敞开工作|张云峰:猫眼成了我和外界的一个交流方式 | PHOTOFAIRS

敞开工作|张云峰:猫眼成了我和外界的一个交流方式

张云峰 ,2011年毕业于新疆师范大学美术学院油画专业,2016年毕业于中央美术学院实验艺术学院,现工作生活于北京。早期创作多和个人经历及边疆历史文化有关。2015年,他和搭档李海光开始合作《运动场》等系列创作。2018年,开始独立创作,其中部分作品参杂着个人情感的转化,材料上多使用感光相纸进行创作。作为2020年『曝光奖』的入围艺术家,张云峰在此次『点亮屏幕』中呈现了一组在疫情期间创作的作品《隔离期》。在那段特殊的时期,张云峰将相纸作为自己与外界沟通的触角,不断触碰住所和外界之间的边界,探索人与空间,人与他人,人与外界之间的关系。对他而言,正是创作为其直面疫情提供了帮助,而这一系列也可被视为一个探讨我们当下状况的样本。在监控、隔离、陌生人、病毒、房子,以及对未来的探索中,整个创作形成了对人类与疾病斗争关系的某种隐喻,最终落脚在一只未能漂出的折叠纸船上,仿佛是尚未找到明确答案的视觉体现。在今天的「敞开工作」中,张云峰将重回那段时光,通过文字呈现其被迫以及自愿居家隔离时期的所思所感。

1.隔离期

疫情期间,回到工作室,被强制隔离了14天,之后一个月也几乎没有出门。最多只在晚上小区里散步。从第一天,我把一张未曝光的相纸放在一个盒子里,同时用一个家用摄像头监控着它。摄像头的红外感应一直在看着它,一个月没有间断,最终相纸上留下了几个光圈。看起来,长时间被监控也会有印记。

2.对门

在家呆着,不能出门,即使是从超市打电话送食物,也只能送到门口。所以猫眼成了我和外界的一个交流方式。眼前的几平米区域都成了奢侈。把猫眼取掉,利用这个孔,我自己做了一个针孔相机,这样可以给对门拍个照。 

3.对面

有了上次的经验,我总是左瞅右瞅地找找家里还有哪里可以让我和外界联通,很快预留的空调洞就被征用。透过这个洞,能清晰的看到对面的楼,即使影调清晰,但是相隔太远了。

4.我们像左眼和右眼,彼此看不见

我总是在想,当我从猫眼看对门的时候,他们是不是也在偷看我。漆黑的走廊里,两个发光的点总在互相交流。但是我和对门的人,彼此看不到对方。我用相纸把这两个光点记录下来,很像两个大眼睛,然后剪了一点春联做嘴巴,撕几块广告贴纸粘在墙上,大功告成。

5.无处躲藏

后来,逐渐胆子大了,晚上出去在小区里转悠。
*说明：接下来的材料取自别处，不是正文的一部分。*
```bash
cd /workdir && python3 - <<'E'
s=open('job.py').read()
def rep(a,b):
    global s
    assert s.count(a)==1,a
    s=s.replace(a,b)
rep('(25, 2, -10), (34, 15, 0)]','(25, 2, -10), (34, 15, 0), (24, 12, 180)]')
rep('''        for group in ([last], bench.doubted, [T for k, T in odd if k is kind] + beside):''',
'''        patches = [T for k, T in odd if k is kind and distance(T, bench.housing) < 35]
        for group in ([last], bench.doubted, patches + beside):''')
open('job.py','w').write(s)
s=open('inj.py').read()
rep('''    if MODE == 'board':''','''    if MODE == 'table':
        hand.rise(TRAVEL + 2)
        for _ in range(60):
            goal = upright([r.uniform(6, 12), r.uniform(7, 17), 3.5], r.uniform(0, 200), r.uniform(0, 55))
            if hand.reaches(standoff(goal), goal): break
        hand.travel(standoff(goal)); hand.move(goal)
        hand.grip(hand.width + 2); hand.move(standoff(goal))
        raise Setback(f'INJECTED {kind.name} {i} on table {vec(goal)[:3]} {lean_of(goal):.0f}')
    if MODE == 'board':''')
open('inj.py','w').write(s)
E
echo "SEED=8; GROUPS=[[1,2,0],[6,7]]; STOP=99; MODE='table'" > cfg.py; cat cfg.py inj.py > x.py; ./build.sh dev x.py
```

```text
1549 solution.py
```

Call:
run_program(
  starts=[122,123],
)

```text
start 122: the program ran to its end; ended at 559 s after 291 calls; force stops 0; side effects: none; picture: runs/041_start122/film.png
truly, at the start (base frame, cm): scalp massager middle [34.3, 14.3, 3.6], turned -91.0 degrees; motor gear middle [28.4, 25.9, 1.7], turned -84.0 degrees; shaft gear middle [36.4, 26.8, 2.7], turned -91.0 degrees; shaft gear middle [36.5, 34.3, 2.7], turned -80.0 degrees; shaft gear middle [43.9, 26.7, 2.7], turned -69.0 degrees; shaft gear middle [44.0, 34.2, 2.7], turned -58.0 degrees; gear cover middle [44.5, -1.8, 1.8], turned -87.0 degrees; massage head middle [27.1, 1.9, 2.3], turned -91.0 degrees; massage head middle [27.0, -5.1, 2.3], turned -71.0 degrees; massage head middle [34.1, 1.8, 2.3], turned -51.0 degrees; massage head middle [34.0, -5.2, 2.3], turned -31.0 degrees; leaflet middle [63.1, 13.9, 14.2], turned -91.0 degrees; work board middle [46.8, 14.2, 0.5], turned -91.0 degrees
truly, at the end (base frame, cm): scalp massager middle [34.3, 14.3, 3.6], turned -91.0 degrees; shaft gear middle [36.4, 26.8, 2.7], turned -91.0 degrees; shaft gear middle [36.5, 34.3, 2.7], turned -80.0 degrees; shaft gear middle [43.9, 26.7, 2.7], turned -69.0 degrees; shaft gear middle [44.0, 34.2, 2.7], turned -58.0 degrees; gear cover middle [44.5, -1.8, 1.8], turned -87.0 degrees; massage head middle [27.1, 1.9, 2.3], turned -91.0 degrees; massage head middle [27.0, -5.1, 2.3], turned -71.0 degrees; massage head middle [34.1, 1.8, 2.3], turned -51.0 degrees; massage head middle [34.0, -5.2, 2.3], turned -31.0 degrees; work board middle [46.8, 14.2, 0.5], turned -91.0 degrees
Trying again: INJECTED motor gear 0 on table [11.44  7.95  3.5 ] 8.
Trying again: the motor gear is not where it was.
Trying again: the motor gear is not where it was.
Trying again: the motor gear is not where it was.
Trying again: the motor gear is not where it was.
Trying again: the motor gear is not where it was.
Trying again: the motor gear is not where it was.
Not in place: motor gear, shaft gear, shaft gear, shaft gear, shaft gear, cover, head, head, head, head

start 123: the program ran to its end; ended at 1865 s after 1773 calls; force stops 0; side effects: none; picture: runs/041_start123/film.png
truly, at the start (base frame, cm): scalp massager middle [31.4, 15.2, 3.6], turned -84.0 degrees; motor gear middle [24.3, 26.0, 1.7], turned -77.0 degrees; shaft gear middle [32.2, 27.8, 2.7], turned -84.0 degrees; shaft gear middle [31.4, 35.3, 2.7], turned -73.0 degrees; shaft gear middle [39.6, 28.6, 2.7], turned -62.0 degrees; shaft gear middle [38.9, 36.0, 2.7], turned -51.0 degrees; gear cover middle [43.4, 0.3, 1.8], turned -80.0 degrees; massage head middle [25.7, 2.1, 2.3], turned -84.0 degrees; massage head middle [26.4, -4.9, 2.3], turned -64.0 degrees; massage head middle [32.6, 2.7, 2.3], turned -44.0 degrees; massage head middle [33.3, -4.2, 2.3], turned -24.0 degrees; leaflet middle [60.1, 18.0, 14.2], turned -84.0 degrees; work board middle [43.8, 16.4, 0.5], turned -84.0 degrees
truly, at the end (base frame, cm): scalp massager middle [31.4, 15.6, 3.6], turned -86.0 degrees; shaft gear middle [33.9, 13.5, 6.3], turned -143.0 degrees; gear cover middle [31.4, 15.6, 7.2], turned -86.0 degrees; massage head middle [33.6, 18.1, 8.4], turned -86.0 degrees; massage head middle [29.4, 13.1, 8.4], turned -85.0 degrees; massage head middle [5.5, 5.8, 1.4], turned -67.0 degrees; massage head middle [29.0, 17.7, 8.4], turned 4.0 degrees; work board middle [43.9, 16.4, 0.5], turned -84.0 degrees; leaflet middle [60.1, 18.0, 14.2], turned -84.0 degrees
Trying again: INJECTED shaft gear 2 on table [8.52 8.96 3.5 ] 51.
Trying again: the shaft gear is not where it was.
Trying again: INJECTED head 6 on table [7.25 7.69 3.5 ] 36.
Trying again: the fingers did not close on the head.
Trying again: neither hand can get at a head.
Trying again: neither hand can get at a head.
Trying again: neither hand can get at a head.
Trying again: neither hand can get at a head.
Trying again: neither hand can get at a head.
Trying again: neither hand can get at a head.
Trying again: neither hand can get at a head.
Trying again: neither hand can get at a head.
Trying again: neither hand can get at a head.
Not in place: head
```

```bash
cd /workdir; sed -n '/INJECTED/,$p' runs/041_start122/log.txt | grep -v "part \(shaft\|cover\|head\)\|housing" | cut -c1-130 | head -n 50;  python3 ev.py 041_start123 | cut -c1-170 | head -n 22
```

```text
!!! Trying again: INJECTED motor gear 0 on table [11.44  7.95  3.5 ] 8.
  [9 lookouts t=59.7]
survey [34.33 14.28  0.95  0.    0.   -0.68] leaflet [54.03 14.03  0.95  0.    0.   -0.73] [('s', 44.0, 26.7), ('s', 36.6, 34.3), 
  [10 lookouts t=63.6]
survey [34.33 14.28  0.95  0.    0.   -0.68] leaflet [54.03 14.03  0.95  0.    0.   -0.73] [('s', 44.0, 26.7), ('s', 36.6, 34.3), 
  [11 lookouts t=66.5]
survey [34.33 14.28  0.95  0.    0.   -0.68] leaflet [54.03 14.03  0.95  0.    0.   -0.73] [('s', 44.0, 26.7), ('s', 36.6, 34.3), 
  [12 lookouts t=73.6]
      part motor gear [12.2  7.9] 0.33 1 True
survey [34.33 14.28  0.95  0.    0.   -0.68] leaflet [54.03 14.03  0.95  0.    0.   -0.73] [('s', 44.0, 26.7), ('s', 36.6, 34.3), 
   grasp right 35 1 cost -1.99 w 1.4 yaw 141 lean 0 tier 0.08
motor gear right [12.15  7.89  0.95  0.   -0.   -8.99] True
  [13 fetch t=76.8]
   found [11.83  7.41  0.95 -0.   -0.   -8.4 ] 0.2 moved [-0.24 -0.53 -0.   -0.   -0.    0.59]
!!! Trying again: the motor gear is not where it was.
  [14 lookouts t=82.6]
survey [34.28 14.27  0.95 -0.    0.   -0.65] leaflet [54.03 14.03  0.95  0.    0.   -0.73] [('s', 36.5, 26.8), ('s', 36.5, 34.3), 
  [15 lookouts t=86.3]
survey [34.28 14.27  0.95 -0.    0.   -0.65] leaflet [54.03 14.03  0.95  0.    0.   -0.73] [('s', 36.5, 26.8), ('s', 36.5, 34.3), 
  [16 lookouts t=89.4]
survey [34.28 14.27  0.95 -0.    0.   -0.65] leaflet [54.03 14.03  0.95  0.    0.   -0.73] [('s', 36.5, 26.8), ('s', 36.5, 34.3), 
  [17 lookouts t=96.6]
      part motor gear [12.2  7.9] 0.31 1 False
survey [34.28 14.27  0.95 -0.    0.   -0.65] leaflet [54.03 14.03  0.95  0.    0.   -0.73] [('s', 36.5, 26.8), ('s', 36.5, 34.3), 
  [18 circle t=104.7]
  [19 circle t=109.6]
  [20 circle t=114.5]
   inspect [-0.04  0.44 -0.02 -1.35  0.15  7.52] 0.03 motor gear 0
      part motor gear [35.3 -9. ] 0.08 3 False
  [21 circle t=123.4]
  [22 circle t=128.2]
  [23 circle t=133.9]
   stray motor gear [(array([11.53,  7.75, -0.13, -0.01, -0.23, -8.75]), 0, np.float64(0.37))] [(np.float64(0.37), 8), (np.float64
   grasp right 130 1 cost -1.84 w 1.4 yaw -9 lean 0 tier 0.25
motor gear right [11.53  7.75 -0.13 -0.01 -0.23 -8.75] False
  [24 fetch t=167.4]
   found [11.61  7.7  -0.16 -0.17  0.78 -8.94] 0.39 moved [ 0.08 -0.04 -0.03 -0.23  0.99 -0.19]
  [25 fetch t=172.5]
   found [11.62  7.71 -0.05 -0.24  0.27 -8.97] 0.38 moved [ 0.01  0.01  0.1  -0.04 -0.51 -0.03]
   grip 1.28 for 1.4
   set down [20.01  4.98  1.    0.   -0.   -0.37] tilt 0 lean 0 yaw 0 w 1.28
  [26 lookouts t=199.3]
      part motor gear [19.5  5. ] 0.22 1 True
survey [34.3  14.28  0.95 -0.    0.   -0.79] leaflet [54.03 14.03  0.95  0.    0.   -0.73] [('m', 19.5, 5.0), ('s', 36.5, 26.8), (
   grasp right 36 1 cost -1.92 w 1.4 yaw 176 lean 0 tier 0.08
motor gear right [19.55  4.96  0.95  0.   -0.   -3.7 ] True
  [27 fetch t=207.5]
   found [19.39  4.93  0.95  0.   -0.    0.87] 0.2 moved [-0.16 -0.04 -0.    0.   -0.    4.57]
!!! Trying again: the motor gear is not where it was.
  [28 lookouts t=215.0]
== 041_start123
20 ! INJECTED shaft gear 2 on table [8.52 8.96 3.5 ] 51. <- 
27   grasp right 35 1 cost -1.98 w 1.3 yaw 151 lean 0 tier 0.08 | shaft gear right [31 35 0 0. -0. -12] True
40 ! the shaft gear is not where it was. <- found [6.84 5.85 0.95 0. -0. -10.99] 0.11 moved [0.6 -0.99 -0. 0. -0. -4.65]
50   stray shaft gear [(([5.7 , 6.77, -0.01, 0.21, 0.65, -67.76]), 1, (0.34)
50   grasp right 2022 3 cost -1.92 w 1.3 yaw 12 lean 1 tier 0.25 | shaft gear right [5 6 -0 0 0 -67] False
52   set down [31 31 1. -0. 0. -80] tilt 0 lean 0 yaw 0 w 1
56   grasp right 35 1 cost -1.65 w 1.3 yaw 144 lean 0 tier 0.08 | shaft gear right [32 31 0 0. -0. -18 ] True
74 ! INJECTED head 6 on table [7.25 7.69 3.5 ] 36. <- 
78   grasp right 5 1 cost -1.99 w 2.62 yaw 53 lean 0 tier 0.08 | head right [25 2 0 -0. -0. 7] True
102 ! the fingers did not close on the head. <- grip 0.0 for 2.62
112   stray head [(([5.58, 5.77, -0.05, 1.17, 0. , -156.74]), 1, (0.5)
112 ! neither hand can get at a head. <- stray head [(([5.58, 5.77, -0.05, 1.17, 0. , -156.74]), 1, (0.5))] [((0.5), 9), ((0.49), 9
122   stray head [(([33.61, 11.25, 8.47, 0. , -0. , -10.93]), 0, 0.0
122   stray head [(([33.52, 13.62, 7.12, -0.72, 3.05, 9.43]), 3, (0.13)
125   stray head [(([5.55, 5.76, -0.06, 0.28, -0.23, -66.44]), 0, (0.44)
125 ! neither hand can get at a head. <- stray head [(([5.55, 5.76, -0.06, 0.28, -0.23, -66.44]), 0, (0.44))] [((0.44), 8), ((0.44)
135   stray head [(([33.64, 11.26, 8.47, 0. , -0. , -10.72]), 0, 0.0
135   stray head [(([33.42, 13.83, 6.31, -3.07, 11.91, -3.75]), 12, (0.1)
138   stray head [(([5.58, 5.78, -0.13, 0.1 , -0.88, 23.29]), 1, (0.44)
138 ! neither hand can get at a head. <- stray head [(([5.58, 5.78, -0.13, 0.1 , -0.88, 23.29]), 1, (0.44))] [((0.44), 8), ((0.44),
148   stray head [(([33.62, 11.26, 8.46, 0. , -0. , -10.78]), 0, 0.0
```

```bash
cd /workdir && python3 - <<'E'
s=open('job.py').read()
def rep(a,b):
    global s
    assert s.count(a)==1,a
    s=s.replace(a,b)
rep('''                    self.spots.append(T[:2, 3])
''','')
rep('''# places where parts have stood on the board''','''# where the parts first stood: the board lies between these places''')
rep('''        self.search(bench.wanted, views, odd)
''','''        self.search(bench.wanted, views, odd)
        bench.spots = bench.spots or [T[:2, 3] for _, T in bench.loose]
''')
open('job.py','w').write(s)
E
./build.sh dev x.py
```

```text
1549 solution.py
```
我想这可真有意思,病毒一来,人就躲在家里。就像光来了,相纸就需要躲在暗处。于是我在小区里找了很多我认为最暗的地方,把相纸在黑夜的掩护下藏起来,第二天晚上出去散步的时候,再去把它带回来。

6.光明屋

在楼下转的时候,我突然发现,可以从外面看到邻居家窗户发出的光线。可惜太高了,没法爬上去,如果有什么东西可以把相纸送到他家窗户前,就可以看到了。于是我买了一些氢气球,戴着相纸飘上去了。

7.今夜东风还是西风?

最远一次,我们走到潮白河边,对面就是北京,来了几个月,还没有踏入过北京。我想可以做一个纸船,让它慢慢飘过去,谁知道,岸边的杂草丛生,垃圾太多,它根本漂不远。况且那几天都刮西南风,很快就回来了。看来这一次,我们真的被困在孤岛上了。